Em comunicado interno, na quarta-feira, o Global Media Group (GMG), que inclui o JN, DN, TSF e O Jogo, anunciou que vai negociar “com caráter de urgência” rescisões com 150 a 200 trabalhadores e avançar com uma reestruturação para evitar “a mais do que previsível falência do grupo”.

Num manifesto publicado nos canais do movimento “Somos JN”, “pela defesa do ‘Jornal de Notícias’ e de 135 anos de ligação às pessoas e aos territórios”, os trabalhadores referem que o jornal “não é uma prioridade para a nova administração do Global Media Group” e que o corte de trabalhadores “será a morte do JN como o conhecemos e a destruição da ligação centenária às pessoas, às instituições e aos territórios.

O último despedimento coletivo na Global Media tinha ocorrido em outubro de 2020, quando o grupo decidiu dispensar 81 trabalhadores, 17 dos quais jornalistas. “A evolução acentuadamente negativa do mercado dos media, agora mais evidente com a presente pandemia, precipitou os meios de comunicação social numa crise sem precedentes a que importa responder com fortes medidas de contenção”, podia ler-se no comunicado da administração.

A administração da empresa garantia ainda que as medidas tomadas à data iriam permitir à Global não só “regressar a um nível económico e financeiro saudável”, mas também garantir a proteção de “várias centenas de postos de trabalho” e a “continuidade dos inestimáveis serviços que os meios de informação, alguns deles centenários, vêm prestando à comunidade, com qualidade e independência.”

Tiragem e circulação paga afundam

A imprensa tradicional não vive dias fáceis e o jornalismo impresso sabe-o melhor do que ninguém.

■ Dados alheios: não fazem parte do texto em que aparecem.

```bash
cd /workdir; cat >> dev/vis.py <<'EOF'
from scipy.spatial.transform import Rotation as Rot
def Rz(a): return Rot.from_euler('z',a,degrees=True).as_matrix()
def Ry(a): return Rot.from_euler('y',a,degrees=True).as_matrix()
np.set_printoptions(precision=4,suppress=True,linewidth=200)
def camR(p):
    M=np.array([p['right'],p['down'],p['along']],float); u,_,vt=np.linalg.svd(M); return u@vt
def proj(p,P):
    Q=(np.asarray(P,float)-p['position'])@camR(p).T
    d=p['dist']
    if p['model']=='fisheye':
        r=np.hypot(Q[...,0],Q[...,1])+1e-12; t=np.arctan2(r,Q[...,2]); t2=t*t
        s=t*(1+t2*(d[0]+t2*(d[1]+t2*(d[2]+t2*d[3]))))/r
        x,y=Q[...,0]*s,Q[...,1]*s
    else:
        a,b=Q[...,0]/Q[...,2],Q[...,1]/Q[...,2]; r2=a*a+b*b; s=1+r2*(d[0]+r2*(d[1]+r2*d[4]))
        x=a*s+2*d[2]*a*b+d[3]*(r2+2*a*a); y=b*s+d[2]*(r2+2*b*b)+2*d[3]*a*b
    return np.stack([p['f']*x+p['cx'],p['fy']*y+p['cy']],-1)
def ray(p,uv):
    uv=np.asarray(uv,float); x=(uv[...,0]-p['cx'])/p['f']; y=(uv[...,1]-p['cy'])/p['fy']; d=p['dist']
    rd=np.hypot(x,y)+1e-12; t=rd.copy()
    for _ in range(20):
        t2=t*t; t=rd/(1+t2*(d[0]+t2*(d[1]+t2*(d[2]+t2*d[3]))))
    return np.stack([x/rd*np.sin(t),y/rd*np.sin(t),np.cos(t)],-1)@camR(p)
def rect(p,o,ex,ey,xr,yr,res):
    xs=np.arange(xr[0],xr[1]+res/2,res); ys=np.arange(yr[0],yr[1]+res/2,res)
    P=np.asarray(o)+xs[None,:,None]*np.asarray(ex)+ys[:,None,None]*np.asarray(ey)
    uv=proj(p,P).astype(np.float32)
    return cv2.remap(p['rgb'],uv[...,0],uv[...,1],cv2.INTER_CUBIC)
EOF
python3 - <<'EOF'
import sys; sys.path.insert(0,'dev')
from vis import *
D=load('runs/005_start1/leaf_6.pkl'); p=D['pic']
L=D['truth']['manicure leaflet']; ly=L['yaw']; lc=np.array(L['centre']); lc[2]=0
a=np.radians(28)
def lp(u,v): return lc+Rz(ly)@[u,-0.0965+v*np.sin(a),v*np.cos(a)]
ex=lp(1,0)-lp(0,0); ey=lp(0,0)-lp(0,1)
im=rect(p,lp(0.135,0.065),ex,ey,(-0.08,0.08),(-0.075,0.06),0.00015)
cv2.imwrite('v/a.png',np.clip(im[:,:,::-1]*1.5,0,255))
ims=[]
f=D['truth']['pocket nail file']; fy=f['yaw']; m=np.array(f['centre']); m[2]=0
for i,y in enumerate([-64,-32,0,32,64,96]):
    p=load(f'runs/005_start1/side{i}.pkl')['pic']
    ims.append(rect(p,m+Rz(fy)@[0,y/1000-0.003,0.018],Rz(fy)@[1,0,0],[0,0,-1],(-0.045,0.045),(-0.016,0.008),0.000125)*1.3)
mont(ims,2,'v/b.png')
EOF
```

A transição para o digital e as alterações do padrões de consumo de informação vieram colocar desafios excecionais e a pandemia foi, para muitos, como um ‘golpe fatal.’

Segundo dados da Associação Portuguesa de Controlo de Tiragem e Circulação, o Jornal de Notícias vendeu, em média, 19.327 exemplares no terceiro trimestre de 2023. Há precisamente 10 anos, no mesmo período, o número era de 64.191. Há 20 anos, 101.452.

A era digital não foi simpática para o JN. Embora o jornal conte com uma vasta audiência nas redes sociais e ocupe mês após mês as posições cimeiras do ranking ‘netAudience’, que mede a audiência digital dos órgãos de comunicação social em Portugal, os seguidores, likes e pageviews não têm sido convertidos em subscrições.

Em outubro de 2023, o ranking ‘netAudience’ colocou o Jornal de Notícias em quarto lugar, apenas atrás da TVI, SIC e Correio da Manhã. Ao todo, um total de 2,8 milhões de indivíduos no índice de alcance multiplataforma. Porém, segundo dados do Controlo de Tiragem, no trimestre correspondente esse número traduziu-se em apenas 3.014 subscrições pagas da versão digital do jornal.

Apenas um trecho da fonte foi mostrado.